沐浴完的热气从浴室飘了出来,带着令人情醉的香味,原白忽觉心跳稍快了一点,不由得暗自鄙视自己,没出息,不就是个男人么,还是个不举的男人,你心跳个什么劲,脑子发烧,装什么呆滞,又不是一辈子内见过牲口肉;原白你要知道喜欢的是女人,是大胸女人,不是这头牲口禽兽;你是保守派,别搞多层次文化交流,种族杂交现在不流行了。
郑旭然在柔软的床边坐好,看着原白手里的手机,眼神专注的盯着,心里酸溜溜的醋坛一坛一坛的猛灌,又在给谁发短信,又在跟谁调情,原白好像从没主动给他大多电话发过短信,即使他打过来,得到的也只是几句简单的话语,他不主动靠过去,原白是绝对不会主动亲近他的。
短信监听在他家小孩无声淡漠的要求下已经取消了,他一次次的为小孩刷新下限,只为讨好亲近,现在,虽然没有最初淡漠,但他们之间的相处有时还是像两个陌生人,路,什么时候才能圆满。
郑旭然忽觉有点苦涩,被冷落的滋味一点也不好受。
……
原白暗自鄙视了自己几番后,开始考虑接下来该怎么办,牲口肉放在这里,还张着一张狰狞的大口,想要退货不好办啊。
郑旭然与郑晰可能是床伴关系,却把他关在这里养小情人似地养着,那他在其中是个什么角色呢,这里只有他一个小床伴,还是个年轻漂亮男孩,很可能就是郑旭然只对他有欲望,想要通过他治好隐疾,但举不起来,不好下手。
原白心里磨磨蹭蹭的矛盾要不要帮忙,隐疾,忍出内伤,对一个正值盛年的男人来说,确实是太残忍了点,他能理解的;而且有什么好怕的,这么多天过去了他都还好好的没事发生,这头牲口肯定就是举不起来了。

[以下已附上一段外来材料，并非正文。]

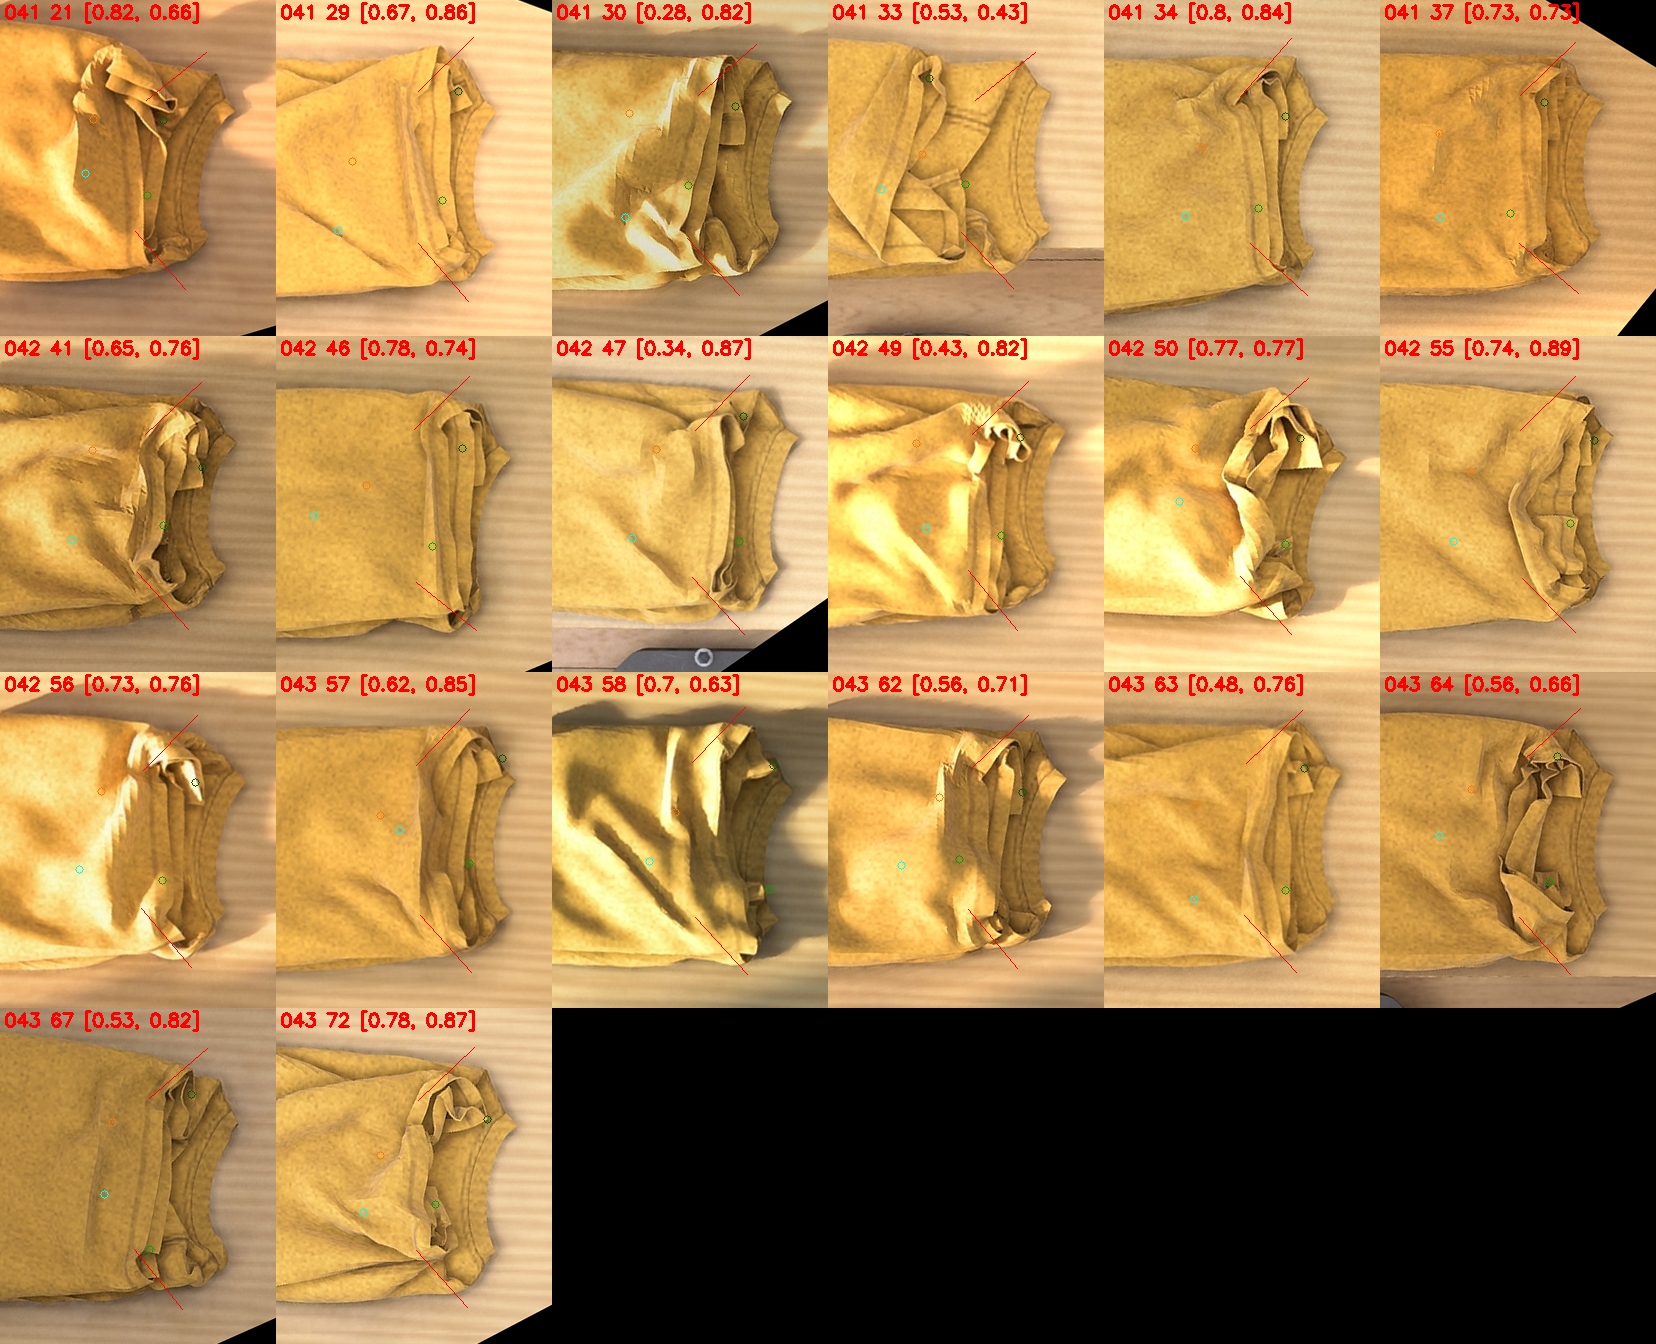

虽然郑旭然囚禁了他,但对自己还是挺好的,原白觉得已经幸灾乐祸过了,不能再忘恩负义,就勾引诱惑一次,作势帮帮吧;让郑旭然对下面举不起来这点事实死心也好,以免他在家不行,就在外病急乱投医的到处丢人,家丑不外扬,省得被连累把他的脸也丢光了。
同情的眼神再一次在原白眼中展露无遗,这次还有赤果果的盯着他腰下,满是怀疑,郑旭然又气又不自在,任谁下面的欲望被盯着,都不会好受,而且原白那略带妩媚的眼神,把欲望刺激得硬得发痛,郑旭然突然想默默流泪了。